The controversial Arthur Posnansky, who linked Tiahuanaco with Aztlan, the mythical “white” island homeland of the Aztecs investigated them in the early 20th century. The similarity of Aztlan with the name of Plato’s city has excited some straw-clutching Atlantis seekers into claiming a definite connection between the two.
Posnansky also noted that the expected alignments of structures at Tiwanaku were offset by an amount that suggested their construction at a time when they would have been correctly aligned to the cardinal points. He, after many years of study, was convinced that Tiahuanaco was the oldest civilisation on Earth [516] dating it to around 15,000 BC, which he later reduced to 10,000 BC.
In the 1920s, Edmund Kiss studied the ruins of Tiwanaku and concluded that it had been constructed by Nordic refugees from Atlantis which had been destroyed by a falling moon! His ideas were enthusiastically received back in Nazi Germany. A further expedition was planned but never materialised because of the start of World War II.(u)
Dr Graham Holton, an Australian commentator has written about the pseudo-science practised in the early 20th century at Tiwanaku by the likes of Posnansky and Kiss and endorsed by Hörbiger and Hans Bellamy(al)(am).
Although, as you can see below, Posnansky’s work and particularly his dating of Tiwanaku has been rejected by many, he still has supporters. In Graham Hancock‘s 1995 book Fingerprints of the Gods [275], he supported Posnansky’s date, referring to his work throughout the book. Ian Alex Blease, a devout sceptic took issue with this endorsement (aa). For my part, I note that Hancock was happy to support Posnansky in ‘Fingerprints’, but in America Before [1680], despite its title, he gives Posnansky’s date no mention, perhaps because it clashed with his new date for the destruction of his ‘Lost Civilisation’!
>>Hancock has been highly critical of Carbon-14 as a dating method, particularly for megalithic sites and specifically Tiwanaku. The late Garrett Fagan took issue with Hancock regarding the dating of Tiwanaku in a 2000 post on Hancock’s site(ar). Hancock responded with a challenge to Fagan that led to a further article from him(aq). The temperature rose with a further article from Hancock(as).<<
Charles Orser Jnr. debunked Posnansky’s dating in a 2001 article(k) as did Paul Heinrich(n).

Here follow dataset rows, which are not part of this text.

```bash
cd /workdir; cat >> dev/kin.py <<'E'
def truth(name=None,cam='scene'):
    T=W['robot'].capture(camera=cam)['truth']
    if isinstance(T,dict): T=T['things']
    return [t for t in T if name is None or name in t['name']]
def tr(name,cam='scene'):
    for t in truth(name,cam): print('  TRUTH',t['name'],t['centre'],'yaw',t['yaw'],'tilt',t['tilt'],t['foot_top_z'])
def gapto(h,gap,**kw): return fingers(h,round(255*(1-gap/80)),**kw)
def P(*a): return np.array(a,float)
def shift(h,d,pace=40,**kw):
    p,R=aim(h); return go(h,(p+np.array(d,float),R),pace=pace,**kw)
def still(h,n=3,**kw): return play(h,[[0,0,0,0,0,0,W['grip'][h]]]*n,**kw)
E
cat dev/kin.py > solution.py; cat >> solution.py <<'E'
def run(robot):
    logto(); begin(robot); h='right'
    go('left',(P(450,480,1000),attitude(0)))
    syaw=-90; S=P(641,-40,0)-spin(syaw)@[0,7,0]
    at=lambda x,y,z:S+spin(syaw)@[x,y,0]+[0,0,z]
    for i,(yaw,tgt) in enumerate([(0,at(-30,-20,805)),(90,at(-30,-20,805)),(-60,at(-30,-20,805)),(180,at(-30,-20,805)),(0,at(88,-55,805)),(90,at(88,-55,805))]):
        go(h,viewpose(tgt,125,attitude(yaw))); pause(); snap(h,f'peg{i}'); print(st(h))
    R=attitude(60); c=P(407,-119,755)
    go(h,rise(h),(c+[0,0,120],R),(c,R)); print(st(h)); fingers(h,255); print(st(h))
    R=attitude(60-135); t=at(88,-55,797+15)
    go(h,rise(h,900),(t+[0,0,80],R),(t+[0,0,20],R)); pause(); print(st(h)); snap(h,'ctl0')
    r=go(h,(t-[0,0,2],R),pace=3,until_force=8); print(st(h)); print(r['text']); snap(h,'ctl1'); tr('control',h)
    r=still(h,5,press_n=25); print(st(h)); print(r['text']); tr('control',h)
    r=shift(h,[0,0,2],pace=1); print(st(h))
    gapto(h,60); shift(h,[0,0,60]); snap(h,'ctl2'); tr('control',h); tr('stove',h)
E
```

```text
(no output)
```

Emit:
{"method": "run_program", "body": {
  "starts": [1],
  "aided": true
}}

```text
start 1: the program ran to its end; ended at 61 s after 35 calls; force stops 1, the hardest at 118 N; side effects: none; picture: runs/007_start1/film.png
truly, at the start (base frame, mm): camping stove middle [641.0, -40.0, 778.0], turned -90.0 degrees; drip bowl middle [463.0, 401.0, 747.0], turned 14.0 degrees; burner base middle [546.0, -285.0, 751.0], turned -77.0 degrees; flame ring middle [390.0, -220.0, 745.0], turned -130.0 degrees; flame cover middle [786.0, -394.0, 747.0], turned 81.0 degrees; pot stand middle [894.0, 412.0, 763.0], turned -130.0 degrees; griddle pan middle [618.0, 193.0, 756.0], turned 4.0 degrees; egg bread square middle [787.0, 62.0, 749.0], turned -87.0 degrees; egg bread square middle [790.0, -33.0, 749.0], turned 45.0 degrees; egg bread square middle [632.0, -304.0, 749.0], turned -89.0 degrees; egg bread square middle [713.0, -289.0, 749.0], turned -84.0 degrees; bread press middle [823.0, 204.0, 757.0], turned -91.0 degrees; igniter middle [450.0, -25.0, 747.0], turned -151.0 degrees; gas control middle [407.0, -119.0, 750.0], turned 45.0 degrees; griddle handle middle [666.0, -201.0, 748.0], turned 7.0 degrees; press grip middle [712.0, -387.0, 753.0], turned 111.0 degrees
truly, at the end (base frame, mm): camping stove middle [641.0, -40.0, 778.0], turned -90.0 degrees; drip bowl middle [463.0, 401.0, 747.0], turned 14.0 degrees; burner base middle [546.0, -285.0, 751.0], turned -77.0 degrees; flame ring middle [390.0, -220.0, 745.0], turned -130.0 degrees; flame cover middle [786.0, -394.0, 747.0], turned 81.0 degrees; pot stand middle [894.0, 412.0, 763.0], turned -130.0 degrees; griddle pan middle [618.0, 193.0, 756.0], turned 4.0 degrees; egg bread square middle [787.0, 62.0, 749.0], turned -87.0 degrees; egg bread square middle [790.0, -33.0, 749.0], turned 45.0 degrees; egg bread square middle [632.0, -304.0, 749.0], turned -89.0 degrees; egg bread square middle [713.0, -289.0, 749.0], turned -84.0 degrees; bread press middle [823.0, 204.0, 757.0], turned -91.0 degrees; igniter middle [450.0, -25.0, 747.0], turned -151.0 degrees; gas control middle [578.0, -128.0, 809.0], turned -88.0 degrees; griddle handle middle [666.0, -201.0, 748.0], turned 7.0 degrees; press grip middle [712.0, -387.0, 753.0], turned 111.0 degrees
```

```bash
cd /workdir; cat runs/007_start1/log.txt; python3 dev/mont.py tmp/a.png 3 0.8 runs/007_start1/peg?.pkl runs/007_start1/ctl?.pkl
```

Marin, Minella & Schievenin [972.97] “Between 1927 and 1930 several scientists, including Hans Ludendorf, at the time director of the Astronomical Observatory of Potsdam; astronomer Arnold Kohlshutter, University of Bonn; Dr Rolf Muller, University of Potsdam and Dr Friedrich Becker, Specula Vatican, meticulously checked the archaeological-astronomical research of Posnansky for accuracy. After three years of work these scientists corroborated his thesis.”
Before retirement, R. Cedric Leonard supported Posnansky’s early date for Tiwanaku citing a number of atronomers who endorsed his chronology. “Between 1927 and 1930 Prof. Posnansky’s conclusions were studied intensively by a number of authorities. Dr. Hans Ludendorff (Director of the Astronomical Observatory of Potsdam), Friedrich Becker of the Specula Vaticana, Prof. Arnold Kohlschutter (astronomer at Bonn University), and Rolf Müller (astronomer of the Institute of Astrophysics at Potsdam) verified the accuracy of Posnansky’s calculations and vouched for the reliability of his conclusions.
The conventional practice of dating Tiahuanacu as beginning c. 200 A.D. and collapsing c. 1000 A.D. started with Wendell Bennett’s excavations, which turned up numerous examples of pottery, small statues and other artifacts. Since it is common for later arrivals to be awed by massive ruins (sometimes attributing their origin to supernatural beings, thus replicating the “sacred” images on their own pottery and textiles), I think it is a mistake to fuse the two cultures into one, implying that the later arrivals were the same people who built the original ruins. I believe Bennett and his successors are all guilty of such an error.” (ap)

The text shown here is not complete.